When Grandparents May Petition for Visitation

Grandparents may petition for visitation of their grandchildren if any of the following situations occur:

  1. The grandchild’s parents die
  2. While a family law case is pending in family court and custody is at issue
  3. The parents are not married to each other
  4. The parents live in separate households

In the event the parents are not married to each other, and the grandparent seeks visitation rights, the court will perform a balancing test. The test is used to decide if there is a bond between the grandparent and the child. This information will be balanced with the parents’ rights to raise their child.

If the parents are married, yet live in separate households, the court will consider the following information when granting grandparent visitation rights:

  1. Whether a parent knows the whereabouts of the other parent
  2. How long a parent has been absent from his/her child’s life
  3. Whether a parent supports the grandparent’s petition for visitation
  4. Where the child resides
  5. Whether the child has been adopted by a stepparent.

If both parents oppose the grandparent’s visitation order, the order will likely be denied. If this occurs, the grandparents will need to assert evidence that persuades the court that the visitation is in the child’s best interest.

How to File for Visitation Rights of Grandparents in California

Under California law, a grandparent can ask for reasonable visitation with their grandchild. The court must find the following to order reasonable visitation between the grandparent and child:

  1. There must be a pre-existing relationship between the grandparent and grandchild that has “engendered a bond.” Such a bond means that visitation is in the best interest of the child.
  2. Balance the interest of the child in having visitation with a grandparent with the rights of the parent to make decisions about their child.

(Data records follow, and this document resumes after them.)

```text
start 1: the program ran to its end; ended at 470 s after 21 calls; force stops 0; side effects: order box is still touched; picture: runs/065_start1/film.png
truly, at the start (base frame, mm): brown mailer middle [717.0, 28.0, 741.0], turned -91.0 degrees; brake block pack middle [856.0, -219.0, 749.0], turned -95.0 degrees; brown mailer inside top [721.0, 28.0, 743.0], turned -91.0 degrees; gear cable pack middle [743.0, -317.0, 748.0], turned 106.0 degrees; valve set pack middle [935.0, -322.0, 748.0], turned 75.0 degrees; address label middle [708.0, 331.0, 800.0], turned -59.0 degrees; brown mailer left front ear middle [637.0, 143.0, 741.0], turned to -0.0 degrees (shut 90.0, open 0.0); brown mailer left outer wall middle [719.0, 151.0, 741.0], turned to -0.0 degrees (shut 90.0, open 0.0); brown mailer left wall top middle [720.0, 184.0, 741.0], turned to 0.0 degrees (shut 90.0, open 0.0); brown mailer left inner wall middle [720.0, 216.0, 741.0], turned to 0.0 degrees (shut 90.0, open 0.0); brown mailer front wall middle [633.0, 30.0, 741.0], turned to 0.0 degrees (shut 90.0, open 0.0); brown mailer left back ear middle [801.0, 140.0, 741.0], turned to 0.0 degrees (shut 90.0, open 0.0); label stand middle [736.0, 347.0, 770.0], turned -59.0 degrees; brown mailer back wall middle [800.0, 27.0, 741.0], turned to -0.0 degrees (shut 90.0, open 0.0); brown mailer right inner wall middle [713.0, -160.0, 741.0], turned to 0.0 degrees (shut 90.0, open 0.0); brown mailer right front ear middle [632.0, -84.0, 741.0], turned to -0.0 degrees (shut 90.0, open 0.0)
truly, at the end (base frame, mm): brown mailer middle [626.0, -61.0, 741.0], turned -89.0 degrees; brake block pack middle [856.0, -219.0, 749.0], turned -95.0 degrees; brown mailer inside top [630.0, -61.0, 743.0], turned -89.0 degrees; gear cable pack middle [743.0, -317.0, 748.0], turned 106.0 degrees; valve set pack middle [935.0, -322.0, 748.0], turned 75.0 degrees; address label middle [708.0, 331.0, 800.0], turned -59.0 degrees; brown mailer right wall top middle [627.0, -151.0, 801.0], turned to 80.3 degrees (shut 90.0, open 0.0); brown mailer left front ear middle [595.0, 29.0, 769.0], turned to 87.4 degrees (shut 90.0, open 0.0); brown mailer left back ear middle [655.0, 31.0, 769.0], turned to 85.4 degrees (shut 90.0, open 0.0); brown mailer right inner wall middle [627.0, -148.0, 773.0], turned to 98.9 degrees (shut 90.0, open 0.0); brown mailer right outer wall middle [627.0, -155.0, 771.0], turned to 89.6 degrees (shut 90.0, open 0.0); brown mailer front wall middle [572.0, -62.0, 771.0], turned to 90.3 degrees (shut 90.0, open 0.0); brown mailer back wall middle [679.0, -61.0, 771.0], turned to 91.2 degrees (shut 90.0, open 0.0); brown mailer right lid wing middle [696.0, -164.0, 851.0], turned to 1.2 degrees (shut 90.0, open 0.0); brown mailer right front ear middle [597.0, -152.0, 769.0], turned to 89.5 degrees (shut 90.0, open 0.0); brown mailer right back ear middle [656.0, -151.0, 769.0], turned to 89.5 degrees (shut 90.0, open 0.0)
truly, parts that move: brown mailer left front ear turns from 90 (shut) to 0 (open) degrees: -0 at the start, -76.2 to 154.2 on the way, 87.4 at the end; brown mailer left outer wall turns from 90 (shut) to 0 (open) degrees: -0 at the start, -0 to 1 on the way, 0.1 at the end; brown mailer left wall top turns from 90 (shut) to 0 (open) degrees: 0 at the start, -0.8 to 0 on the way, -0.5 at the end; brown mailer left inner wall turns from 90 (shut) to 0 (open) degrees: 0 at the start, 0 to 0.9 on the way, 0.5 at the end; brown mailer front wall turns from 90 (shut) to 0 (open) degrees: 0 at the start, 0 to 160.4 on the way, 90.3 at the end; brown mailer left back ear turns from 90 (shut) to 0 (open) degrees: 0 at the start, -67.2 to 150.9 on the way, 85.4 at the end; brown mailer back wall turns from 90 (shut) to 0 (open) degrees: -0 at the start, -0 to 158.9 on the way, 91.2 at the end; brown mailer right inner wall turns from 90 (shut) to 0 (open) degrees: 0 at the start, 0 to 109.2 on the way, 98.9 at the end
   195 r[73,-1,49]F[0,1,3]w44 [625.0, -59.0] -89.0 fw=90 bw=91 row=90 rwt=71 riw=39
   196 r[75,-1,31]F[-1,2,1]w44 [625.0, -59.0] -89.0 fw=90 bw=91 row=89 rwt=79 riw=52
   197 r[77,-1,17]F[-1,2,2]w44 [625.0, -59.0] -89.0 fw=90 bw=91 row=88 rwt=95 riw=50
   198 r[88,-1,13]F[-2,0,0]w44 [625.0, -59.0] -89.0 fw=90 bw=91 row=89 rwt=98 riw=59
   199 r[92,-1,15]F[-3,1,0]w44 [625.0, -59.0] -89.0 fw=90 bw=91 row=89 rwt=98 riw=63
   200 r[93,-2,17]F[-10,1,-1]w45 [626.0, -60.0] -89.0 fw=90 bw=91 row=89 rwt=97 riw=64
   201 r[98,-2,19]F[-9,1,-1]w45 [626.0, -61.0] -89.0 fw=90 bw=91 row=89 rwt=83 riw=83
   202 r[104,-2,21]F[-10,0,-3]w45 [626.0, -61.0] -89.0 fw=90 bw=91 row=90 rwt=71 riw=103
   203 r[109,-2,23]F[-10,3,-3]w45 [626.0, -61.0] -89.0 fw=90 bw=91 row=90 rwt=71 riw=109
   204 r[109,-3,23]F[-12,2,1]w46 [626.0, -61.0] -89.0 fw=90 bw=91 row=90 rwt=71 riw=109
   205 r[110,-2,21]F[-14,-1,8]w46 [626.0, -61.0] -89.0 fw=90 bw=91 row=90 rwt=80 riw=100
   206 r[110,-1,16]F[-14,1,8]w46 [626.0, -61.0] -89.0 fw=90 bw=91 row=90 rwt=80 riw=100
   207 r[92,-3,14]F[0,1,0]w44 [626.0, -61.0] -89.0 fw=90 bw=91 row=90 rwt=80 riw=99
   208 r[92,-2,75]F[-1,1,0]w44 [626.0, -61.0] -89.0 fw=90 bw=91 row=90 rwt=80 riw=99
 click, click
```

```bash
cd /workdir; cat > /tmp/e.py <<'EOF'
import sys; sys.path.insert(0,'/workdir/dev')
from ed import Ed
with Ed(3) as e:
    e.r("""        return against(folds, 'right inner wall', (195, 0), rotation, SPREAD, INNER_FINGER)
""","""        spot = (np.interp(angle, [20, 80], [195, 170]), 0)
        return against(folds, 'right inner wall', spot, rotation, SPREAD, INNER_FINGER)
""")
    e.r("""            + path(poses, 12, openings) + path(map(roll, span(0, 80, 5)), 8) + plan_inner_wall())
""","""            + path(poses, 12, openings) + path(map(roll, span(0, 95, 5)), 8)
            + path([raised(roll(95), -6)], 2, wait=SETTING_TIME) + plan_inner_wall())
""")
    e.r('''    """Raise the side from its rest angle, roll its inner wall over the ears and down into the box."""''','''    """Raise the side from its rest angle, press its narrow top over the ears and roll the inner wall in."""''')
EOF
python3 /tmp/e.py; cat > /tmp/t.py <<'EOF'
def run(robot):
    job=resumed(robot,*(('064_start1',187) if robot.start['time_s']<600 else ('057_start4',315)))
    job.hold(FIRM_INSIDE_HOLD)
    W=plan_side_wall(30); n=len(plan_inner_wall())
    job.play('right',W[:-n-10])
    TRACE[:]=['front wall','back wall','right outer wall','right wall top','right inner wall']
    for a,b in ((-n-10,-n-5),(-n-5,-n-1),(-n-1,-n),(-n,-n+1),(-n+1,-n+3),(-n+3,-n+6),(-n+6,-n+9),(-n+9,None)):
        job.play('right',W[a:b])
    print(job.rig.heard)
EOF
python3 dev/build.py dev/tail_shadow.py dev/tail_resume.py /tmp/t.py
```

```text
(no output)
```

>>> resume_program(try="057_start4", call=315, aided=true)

Filing for Grandparent Visitation in Active Family Law Case

If there is an active family law case pending such as a divorce or legal separation involving the grandchildren, a grandparent must first join that family law case. This can be done by filing a Summons and Petition for Joinder. A Petition for Joinder is required when a grandparent wants to take part in an existing family law case to get visitation orders. In order to file a Petition for Joinder, the following documents will need to be filed:

  1. Summons (Joinder) (FL-375)
  2. Petition for Joinder
  3. Notice of Motion and Declaration for Joinder (FL-371)

Unfortunately, the Petition for Joinder is not a Judicial Council form, however some counties have established their own local form for this purpose. If there is no local form available, the Petition for Joinder will have to be prepared from scratch and submitted on court pleading paper.

Petitioning for Grandparent Visitation When No Active Family Law Case

If there is no pending family law case, a grandparent must file a new case by completing the following forms:

  1. Summons (FL-210)
  2. Petition/Complaint for Grandparent Visitation
  3. UCCJEA Declaration (FL-105)
  4. Request for Order (Form FL-300)

As with the Petition for Joinder, the Petition for Grandparent Visitation is also not a Judicial Council form. Some counties, however, have designed a local form for this purpose. If there is no local form, the Petition will have to be custom drafted on court pleading paper.  The proceedings must be filed in the county where the child has resided for the previous six months and the applicable filing fees paid. The court clerk will set the matter for a formal hearing. After the filing of the paperwork, copies of all filed documents must be served on all interested parties (both parents). The Proof of Service (Form FL-330) must be filed with the court before attending the court hearing.

Contact A People’s Choice if you would like to file for grandparent visitation rights in California or learn more about how we can help you. You can reach us by calling 800-747-2780.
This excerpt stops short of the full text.